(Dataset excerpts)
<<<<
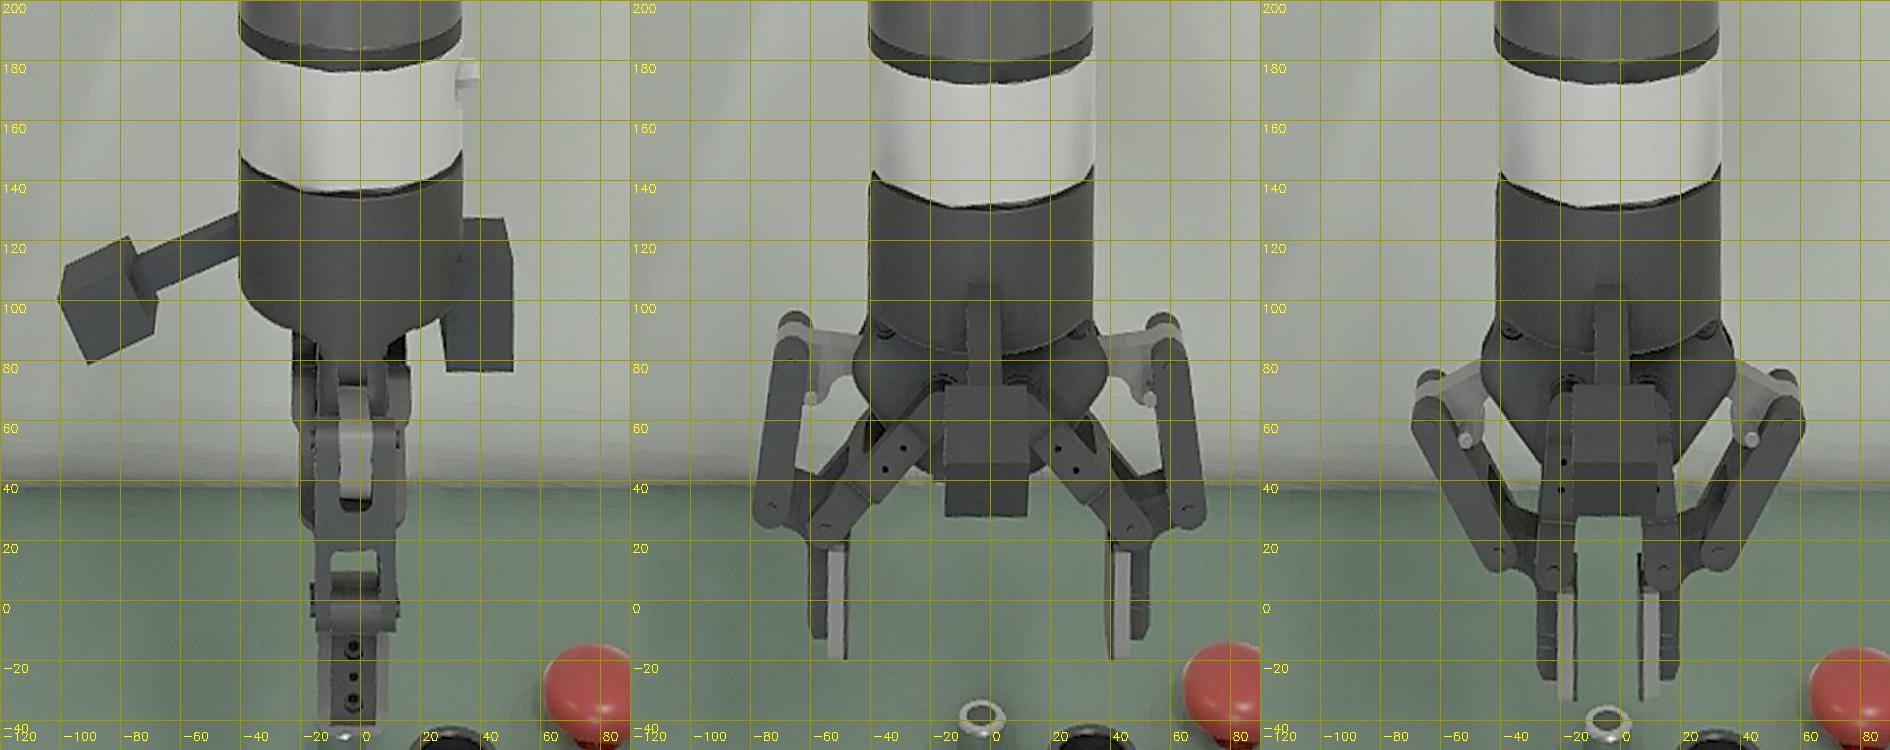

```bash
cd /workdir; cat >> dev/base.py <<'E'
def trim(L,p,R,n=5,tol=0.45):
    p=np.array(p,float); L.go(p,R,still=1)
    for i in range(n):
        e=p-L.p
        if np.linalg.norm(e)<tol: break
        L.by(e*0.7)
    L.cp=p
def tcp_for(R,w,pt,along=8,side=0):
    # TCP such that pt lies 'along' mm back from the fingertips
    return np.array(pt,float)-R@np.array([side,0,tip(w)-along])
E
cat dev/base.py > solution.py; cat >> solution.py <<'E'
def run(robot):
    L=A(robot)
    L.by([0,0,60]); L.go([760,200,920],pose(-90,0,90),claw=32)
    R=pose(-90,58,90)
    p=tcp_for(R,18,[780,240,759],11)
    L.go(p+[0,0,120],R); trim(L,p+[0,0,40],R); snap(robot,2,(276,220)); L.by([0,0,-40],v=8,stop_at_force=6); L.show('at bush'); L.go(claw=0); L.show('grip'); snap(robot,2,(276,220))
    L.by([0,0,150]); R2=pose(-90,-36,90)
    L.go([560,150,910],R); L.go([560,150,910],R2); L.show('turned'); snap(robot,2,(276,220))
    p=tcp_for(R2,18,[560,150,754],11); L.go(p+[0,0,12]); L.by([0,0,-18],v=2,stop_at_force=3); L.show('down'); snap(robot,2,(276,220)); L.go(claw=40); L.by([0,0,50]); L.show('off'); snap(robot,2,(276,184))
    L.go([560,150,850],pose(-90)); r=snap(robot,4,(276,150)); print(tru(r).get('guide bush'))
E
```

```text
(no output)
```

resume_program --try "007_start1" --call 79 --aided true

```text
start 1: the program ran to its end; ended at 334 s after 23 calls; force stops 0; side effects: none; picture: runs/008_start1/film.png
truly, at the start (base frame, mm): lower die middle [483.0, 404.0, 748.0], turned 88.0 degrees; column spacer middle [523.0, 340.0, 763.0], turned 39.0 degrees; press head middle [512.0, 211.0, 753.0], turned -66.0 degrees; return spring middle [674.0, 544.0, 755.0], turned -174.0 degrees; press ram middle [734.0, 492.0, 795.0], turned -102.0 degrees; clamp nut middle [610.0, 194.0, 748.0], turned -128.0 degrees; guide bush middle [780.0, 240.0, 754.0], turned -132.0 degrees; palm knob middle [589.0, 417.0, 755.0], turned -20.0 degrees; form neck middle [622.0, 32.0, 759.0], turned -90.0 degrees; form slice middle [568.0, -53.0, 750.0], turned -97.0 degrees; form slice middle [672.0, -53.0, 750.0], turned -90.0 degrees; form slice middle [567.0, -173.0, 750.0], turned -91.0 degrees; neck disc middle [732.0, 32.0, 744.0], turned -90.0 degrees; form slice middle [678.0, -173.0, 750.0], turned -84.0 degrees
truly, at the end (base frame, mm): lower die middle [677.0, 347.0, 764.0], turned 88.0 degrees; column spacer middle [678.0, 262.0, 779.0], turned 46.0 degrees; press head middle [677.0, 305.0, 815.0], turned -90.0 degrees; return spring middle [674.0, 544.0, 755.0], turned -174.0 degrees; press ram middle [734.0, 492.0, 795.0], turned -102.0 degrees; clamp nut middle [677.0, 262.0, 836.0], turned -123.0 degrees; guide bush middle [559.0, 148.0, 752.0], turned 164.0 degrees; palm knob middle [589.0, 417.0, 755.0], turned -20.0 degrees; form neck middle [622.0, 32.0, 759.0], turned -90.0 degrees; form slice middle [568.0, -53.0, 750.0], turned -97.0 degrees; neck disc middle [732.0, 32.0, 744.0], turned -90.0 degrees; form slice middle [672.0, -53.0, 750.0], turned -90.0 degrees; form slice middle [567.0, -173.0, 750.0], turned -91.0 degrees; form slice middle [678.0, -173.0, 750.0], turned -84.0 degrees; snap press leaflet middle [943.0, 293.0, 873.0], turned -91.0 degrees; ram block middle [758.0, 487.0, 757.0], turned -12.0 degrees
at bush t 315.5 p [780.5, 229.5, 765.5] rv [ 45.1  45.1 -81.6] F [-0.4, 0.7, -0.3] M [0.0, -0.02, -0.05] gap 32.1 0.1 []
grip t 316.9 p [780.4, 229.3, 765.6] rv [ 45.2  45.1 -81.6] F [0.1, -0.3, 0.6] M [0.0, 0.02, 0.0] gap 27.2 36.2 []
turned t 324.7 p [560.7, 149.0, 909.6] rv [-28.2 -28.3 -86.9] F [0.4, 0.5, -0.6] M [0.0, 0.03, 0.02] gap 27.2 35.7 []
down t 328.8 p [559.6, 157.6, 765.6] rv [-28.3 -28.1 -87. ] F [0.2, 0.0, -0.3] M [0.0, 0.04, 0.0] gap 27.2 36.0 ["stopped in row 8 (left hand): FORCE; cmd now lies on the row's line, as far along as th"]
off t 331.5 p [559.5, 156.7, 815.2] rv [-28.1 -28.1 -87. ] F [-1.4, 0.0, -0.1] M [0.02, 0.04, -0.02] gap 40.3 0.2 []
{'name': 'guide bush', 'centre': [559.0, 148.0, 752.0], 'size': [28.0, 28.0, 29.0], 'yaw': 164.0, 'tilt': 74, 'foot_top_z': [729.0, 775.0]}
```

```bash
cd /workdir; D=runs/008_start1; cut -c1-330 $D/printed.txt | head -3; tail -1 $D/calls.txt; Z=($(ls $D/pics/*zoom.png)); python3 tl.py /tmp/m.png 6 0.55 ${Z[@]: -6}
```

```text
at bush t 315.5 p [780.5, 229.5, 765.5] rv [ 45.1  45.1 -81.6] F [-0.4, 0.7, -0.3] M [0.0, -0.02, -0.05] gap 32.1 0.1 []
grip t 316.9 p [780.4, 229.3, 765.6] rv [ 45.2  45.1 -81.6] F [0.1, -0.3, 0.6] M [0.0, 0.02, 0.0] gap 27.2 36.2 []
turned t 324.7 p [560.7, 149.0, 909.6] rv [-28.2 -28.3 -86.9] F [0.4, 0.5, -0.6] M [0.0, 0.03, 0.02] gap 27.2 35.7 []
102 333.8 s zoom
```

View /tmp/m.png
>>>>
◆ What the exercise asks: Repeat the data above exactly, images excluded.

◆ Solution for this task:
```bash
cd /workdir; cat >> dev/base.py <<'E'
def trim(L,p,R,n=5,tol=0.45):
    p=np.array(p,float); L.go(p,R,still=1)
    for i in range(n):
        e=p-L.p
        if np.linalg.norm(e)<tol: break
        L.by(e*0.7)
    L.cp=p
def tcp_for(R,w,pt,along=8,side=0):
    # TCP such that pt lies 'along' mm back from the fingertips
    return np.array(pt,float)-R@np.array([side,0,tip(w)-along])
E
cat dev/base.py > solution.py; cat >> solution.py <<'E'
def run(robot):
    L=A(robot)
    L.by([0,0,60]); L.go([760,200,920],pose(-90,0,90),claw=32)
    R=pose(-90,58,90)
    p=tcp_for(R,18,[780,240,759],11)
    L.go(p+[0,0,120],R); trim(L,p+[0,0,40],R); snap(robot,2,(276,220)); L.by([0,0,-40],v=8,stop_at_force=6); L.show('at bush'); L.go(claw=0); L.show('grip'); snap(robot,2,(276,220))
    L.by([0,0,150]); R2=pose(-90,-36,90)
    L.go([560,150,910],R); L.go([560,150,910],R2); L.show('turned'); snap(robot,2,(276,220))
    p=tcp_for(R2,18,[560,150,754],11); L.go(p+[0,0,12]); L.by([0,0,-18],v=2,stop_at_force=3); L.show('down'); snap(robot,2,(276,220)); L.go(claw=40); L.by([0,0,50]); L.show('off'); snap(robot,2,(276,184))
    L.go([560,150,850],pose(-90)); r=snap(robot,4,(276,150)); print(tru(r).get('guide bush'))
E
```

```text
(no output)
```

resume_program --try "007_start1" --call 79 --aided true

```text
start 1: the program ran to its end; ended at 334 s after 23 calls; force stops 0; side effects: none; picture: runs/008_start1/film.png
truly, at the start (base frame, mm): lower die middle [483.0, 404.0, 748.0], turned 88.0 degrees; column spacer middle [523.0, 340.0, 763.0], turned 39.0 degrees; press head middle [512.0, 211.0, 753.0], turned -66.0 degrees; return spring middle [674.0, 544.0, 755.0], turned -174.0 degrees; press ram middle [734.0, 492.0, 795.0], turned -102.0 degrees; clamp nut middle [610.0, 194.0, 748.0], turned -128.0 degrees; guide bush middle [780.0, 240.0, 754.0], turned -132.0 degrees; palm knob middle [589.0, 417.0, 755.0], turned -20.0 degrees; form neck middle [622.0, 32.0, 759.0], turned -90.0 degrees; form slice middle [568.0, -53.0, 750.0], turned -97.0 degrees; form slice middle [672.0, -53.0, 750.0], turned -90.0 degrees; form slice middle [567.0, -173.0, 750.0], turned -91.0 degrees; neck disc middle [732.0, 32.0, 744.0], turned -90.0 degrees; form slice middle [678.0, -173.0, 750.0], turned -84.0 degrees
truly, at the end (base frame, mm): lower die middle [677.0, 347.0, 764.0], turned 88.0 degrees; column spacer middle [678.0, 262.0, 779.0], turned 46.0 degrees; press head middle [677.0, 305.0, 815.0], turned -90.0 degrees; return spring middle [674.0, 544.0, 755.0], turned -174.0 degrees; press ram middle [734.0, 492.0, 795.0], turned -102.0 degrees; clamp nut middle [677.0, 262.0, 836.0], turned -123.0 degrees; guide bush middle [559.0, 148.0, 752.0], turned 164.0 degrees; palm knob middle [589.0, 417.0, 755.0], turned -20.0 degrees; form neck middle [622.0, 32.0, 759.0], turned -90.0 degrees; form slice middle [568.0, -53.0, 750.0], turned -97.0 degrees; neck disc middle [732.0, 32.0, 744.0], turned -90.0 degrees; form slice middle [672.0, -53.0, 750.0], turned -90.0 degrees; form slice middle [567.0, -173.0, 750.0], turned -91.0 degrees; form slice middle [678.0, -173.0, 750.0], turned -84.0 degrees; snap press leaflet middle [943.0, 293.0, 873.0], turned -91.0 degrees; ram block middle [758.0, 487.0, 757.0], turned -12.0 degrees
at bush t 315.5 p [780.5, 229.5, 765.5] rv [ 45.1  45.1 -81.6] F [-0.4, 0.7, -0.3] M [0.0, -0.02, -0.05] gap 32.1 0.1 []
grip t 316.9 p [780.4, 229.3, 765.6] rv [ 45.2  45.1 -81.6] F [0.1, -0.3, 0.6] M [0.0, 0.02, 0.0] gap 27.2 36.2 []
turned t 324.7 p [560.7, 149.0, 909.6] rv [-28.2 -28.3 -86.9] F [0.4, 0.5, -0.6] M [0.0, 0.03, 0.02] gap 27.2 35.7 []
down t 328.8 p [559.6, 157.6, 765.6] rv [-28.3 -28.1 -87. ] F [0.2, 0.0, -0.3] M [0.0, 0.04, 0.0] gap 27.2 36.0 ["stopped in row 8 (left hand): FORCE; cmd now lies on the row's line, as far along as th"]
off t 331.5 p [559.5, 156.7, 815.2] rv [-28.1 -28.1 -87. ] F [-1.4, 0.0, -0.1] M [0.02, 0.04, -0.02] gap 40.3 0.2 []
{'name': 'guide bush', 'centre': [559.0, 148.0, 752.0], 'size': [28.0, 28.0, 29.0], 'yaw': 164.0, 'tilt': 74, 'foot_top_z': [729.0, 775.0]}
```

```bash
cd /workdir; D=runs/008_start1; cut -c1-330 $D/printed.txt | head -3; tail -1 $D/calls.txt; Z=($(ls $D/pics/*zoom.png)); python3 tl.py /tmp/m.png 6 0.55 ${Z[@]: -6}
```

```text
at bush t 315.5 p [780.5, 229.5, 765.5] rv [ 45.1  45.1 -81.6] F [-0.4, 0.7, -0.3] M [0.0, -0.02, -0.05] gap 32.1 0.1 []
grip t 316.9 p [780.4, 229.3, 765.6] rv [ 45.2  45.1 -81.6] F [0.1, -0.3, 0.6] M [0.0, 0.02, 0.0] gap 27.2 36.2 []
turned t 324.7 p [560.7, 149.0, 909.6] rv [-28.2 -28.3 -86.9] F [0.4, 0.5, -0.6] M [0.0, 0.03, 0.02] gap 27.2 35.7 []
102 333.8 s zoom
```

View /tmp/m.png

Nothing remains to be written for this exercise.